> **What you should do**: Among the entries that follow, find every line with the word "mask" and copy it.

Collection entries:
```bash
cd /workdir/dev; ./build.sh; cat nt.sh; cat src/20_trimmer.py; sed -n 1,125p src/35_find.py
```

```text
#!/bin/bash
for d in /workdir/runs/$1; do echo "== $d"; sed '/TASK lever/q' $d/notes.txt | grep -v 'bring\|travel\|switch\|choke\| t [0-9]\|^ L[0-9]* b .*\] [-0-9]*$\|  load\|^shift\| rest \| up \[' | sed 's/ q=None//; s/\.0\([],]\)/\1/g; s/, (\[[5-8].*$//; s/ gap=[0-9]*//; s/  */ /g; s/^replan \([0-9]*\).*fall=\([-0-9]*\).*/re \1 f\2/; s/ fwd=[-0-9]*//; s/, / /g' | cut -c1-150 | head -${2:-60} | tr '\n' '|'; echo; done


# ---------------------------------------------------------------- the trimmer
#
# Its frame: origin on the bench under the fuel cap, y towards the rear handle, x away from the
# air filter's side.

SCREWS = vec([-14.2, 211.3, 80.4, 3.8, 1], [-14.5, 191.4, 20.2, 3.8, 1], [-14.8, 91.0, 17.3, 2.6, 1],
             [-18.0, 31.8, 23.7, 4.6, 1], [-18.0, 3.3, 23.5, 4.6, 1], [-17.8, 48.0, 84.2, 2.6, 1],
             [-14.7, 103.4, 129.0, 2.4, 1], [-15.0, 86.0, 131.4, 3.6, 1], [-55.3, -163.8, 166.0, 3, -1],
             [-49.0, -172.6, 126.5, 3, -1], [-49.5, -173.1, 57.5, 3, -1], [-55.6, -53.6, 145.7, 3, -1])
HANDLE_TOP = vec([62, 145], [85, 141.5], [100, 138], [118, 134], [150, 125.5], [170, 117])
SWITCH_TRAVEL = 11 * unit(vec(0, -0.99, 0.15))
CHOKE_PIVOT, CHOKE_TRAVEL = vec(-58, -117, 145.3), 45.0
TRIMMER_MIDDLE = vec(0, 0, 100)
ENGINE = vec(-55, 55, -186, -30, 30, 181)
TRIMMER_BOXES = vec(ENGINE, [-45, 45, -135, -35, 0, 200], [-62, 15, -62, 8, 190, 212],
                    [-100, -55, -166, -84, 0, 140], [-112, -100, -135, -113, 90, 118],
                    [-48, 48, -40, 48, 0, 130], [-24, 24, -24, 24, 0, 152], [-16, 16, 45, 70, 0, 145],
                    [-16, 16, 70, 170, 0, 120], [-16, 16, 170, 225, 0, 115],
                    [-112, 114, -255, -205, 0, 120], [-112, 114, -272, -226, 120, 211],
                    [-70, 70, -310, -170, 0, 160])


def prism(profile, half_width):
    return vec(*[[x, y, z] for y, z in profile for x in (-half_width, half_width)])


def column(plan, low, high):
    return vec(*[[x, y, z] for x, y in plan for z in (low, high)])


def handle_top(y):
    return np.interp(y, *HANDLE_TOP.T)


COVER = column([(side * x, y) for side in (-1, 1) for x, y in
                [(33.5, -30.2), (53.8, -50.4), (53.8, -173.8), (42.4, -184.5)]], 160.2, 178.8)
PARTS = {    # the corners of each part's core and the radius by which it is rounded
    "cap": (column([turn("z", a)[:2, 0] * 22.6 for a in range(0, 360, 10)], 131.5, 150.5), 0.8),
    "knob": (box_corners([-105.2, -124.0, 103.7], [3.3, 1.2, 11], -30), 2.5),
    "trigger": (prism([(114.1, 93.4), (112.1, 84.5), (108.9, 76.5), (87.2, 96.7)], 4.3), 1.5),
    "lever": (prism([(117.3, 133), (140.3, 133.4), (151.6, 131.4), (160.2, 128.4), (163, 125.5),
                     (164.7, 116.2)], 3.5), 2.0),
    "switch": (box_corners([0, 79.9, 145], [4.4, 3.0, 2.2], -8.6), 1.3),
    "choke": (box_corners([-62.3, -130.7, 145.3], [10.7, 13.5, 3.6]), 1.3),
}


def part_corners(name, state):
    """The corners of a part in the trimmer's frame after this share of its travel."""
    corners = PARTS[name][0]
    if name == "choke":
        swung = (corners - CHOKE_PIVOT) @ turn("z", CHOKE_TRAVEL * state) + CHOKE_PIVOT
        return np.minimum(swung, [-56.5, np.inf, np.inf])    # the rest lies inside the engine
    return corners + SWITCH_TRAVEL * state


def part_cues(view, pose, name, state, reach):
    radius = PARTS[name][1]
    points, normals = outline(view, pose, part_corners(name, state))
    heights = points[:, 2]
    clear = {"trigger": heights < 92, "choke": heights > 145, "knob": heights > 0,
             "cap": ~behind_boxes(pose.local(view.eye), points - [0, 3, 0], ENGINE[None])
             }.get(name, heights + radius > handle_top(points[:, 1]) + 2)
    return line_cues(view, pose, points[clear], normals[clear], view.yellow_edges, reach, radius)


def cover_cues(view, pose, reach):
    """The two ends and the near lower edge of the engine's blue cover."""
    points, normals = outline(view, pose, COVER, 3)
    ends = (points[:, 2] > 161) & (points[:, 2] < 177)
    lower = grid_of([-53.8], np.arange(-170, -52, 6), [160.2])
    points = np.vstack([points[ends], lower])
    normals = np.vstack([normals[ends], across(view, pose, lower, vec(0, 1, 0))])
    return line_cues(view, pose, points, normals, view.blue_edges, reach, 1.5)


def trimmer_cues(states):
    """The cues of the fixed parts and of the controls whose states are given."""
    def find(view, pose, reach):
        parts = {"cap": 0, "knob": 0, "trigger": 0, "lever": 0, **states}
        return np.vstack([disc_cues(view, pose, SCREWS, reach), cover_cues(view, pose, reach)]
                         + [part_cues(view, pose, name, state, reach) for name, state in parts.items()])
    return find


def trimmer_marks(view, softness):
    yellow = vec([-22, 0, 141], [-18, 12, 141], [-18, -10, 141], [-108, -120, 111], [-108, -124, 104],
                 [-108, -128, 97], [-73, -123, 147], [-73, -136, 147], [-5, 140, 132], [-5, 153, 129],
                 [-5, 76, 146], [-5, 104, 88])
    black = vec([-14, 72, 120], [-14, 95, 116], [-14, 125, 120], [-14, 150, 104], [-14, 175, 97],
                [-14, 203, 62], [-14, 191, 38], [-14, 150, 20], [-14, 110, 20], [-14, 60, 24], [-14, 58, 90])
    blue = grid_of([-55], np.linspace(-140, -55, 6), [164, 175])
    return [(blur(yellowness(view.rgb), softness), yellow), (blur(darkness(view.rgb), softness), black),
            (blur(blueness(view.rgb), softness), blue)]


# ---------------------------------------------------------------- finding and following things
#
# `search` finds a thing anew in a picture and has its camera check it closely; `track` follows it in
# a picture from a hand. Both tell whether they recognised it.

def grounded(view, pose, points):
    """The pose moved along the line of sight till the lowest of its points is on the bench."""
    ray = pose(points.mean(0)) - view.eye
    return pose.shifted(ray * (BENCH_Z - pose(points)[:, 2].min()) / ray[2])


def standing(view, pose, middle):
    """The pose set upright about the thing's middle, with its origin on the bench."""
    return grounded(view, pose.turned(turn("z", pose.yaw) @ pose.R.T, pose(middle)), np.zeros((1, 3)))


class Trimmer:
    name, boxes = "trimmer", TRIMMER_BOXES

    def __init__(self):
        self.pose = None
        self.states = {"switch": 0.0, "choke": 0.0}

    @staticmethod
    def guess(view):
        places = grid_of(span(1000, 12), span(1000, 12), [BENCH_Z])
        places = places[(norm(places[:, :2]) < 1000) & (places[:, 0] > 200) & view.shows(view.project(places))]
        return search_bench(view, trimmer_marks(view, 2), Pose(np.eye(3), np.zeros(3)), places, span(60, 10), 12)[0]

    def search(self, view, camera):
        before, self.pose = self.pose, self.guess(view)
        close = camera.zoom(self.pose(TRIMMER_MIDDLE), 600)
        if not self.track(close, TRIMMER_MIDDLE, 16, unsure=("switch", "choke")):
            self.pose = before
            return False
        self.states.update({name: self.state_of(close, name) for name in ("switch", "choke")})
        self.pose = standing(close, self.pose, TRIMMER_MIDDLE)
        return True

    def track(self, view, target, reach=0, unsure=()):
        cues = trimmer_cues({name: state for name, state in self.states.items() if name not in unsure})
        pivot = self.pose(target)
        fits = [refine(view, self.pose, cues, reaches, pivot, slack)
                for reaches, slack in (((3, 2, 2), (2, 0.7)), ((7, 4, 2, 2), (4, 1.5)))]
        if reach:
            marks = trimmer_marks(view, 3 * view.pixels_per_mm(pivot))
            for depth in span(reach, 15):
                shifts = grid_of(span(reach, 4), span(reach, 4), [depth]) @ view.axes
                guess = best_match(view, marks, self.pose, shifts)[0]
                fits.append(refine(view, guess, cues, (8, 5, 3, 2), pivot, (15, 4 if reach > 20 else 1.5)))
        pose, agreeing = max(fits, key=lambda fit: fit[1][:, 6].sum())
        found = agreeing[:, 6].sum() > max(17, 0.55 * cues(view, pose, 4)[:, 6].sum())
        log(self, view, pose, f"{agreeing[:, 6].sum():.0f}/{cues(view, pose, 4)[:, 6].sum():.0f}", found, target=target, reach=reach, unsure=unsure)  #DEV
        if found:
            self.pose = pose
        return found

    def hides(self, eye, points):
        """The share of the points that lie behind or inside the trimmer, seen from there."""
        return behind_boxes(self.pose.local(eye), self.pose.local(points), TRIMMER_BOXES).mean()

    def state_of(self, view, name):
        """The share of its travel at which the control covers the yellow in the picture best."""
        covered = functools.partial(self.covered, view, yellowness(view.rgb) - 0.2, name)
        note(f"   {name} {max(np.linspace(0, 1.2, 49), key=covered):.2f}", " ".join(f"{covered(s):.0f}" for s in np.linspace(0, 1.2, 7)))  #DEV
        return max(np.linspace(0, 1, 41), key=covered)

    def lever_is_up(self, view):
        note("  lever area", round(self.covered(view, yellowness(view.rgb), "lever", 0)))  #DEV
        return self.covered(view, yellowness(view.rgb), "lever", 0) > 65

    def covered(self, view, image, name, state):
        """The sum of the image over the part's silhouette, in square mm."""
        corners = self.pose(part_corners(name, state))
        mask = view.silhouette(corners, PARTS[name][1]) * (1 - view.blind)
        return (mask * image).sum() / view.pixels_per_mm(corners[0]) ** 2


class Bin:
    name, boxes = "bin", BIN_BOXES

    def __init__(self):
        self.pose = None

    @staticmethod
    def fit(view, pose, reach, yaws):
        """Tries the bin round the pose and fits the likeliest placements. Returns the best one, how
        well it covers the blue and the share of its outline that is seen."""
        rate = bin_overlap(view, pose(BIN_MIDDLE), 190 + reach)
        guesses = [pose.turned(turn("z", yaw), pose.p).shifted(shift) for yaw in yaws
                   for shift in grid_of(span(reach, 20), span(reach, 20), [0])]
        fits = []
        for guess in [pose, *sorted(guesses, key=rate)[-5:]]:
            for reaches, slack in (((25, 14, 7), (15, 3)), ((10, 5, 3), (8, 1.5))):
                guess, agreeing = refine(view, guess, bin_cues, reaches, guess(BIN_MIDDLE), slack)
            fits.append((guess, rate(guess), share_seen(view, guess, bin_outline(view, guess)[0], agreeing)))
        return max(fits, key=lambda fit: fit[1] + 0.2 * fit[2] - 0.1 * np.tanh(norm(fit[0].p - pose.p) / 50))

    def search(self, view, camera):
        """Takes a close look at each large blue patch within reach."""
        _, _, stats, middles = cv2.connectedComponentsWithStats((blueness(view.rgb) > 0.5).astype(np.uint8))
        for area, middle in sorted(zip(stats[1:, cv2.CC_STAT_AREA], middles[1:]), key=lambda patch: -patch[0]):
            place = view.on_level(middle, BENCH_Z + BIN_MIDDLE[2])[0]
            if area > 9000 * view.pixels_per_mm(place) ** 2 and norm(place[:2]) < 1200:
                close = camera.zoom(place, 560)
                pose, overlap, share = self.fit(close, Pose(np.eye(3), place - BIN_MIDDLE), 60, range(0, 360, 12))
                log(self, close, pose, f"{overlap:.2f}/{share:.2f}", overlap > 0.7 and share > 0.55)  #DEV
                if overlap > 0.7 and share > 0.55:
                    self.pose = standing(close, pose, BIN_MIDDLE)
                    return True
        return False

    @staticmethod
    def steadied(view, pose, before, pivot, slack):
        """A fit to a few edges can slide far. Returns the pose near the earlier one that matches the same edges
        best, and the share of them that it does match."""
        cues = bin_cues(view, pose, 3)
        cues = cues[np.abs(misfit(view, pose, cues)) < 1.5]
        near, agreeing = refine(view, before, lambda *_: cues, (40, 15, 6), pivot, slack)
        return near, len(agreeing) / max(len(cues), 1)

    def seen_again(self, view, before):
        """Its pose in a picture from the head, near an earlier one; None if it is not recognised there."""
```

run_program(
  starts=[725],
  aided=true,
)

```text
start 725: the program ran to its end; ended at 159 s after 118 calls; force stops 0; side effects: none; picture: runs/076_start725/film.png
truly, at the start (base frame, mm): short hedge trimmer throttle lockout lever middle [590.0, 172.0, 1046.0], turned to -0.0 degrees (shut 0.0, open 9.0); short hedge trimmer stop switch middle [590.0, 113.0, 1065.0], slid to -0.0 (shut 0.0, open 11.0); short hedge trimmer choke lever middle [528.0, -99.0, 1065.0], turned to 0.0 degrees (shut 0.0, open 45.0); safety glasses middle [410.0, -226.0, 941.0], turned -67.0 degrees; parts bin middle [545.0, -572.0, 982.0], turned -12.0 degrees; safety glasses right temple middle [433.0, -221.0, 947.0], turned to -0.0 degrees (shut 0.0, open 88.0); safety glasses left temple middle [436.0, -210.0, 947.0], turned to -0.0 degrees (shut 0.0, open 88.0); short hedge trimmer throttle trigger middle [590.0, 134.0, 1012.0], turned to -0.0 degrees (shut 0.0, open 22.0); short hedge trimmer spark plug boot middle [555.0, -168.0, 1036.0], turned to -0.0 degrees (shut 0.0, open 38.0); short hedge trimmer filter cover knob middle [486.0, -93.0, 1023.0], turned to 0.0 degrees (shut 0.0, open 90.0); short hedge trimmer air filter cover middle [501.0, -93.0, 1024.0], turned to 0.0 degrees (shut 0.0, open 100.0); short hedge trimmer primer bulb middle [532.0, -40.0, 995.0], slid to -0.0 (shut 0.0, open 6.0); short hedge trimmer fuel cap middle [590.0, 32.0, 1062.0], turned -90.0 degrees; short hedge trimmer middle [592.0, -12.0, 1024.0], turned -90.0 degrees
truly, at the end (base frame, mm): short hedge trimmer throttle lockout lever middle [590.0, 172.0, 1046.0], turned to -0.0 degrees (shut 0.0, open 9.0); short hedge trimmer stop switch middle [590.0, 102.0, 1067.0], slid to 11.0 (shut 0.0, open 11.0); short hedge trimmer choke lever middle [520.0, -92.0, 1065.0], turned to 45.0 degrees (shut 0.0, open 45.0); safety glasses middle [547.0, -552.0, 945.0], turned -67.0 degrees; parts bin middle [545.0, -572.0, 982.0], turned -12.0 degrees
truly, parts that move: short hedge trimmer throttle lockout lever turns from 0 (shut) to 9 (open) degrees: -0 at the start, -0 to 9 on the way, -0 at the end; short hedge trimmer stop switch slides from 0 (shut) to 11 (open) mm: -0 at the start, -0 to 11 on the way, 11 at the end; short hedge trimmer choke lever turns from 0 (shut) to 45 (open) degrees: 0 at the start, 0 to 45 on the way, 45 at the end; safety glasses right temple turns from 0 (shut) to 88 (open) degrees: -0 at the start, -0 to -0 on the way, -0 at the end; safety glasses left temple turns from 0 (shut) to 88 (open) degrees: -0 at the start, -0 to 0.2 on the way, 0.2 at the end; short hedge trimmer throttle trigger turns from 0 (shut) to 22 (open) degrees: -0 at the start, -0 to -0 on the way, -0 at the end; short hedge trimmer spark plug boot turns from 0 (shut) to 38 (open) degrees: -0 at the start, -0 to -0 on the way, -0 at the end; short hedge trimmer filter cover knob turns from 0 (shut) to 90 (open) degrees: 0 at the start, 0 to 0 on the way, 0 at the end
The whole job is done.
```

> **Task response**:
        mask = view.silhouette(corners, PARTS[name][1]) * (1 - view.blind)
        return (mask * image).sum() / view.pixels_per_mm(corners[0]) ** 2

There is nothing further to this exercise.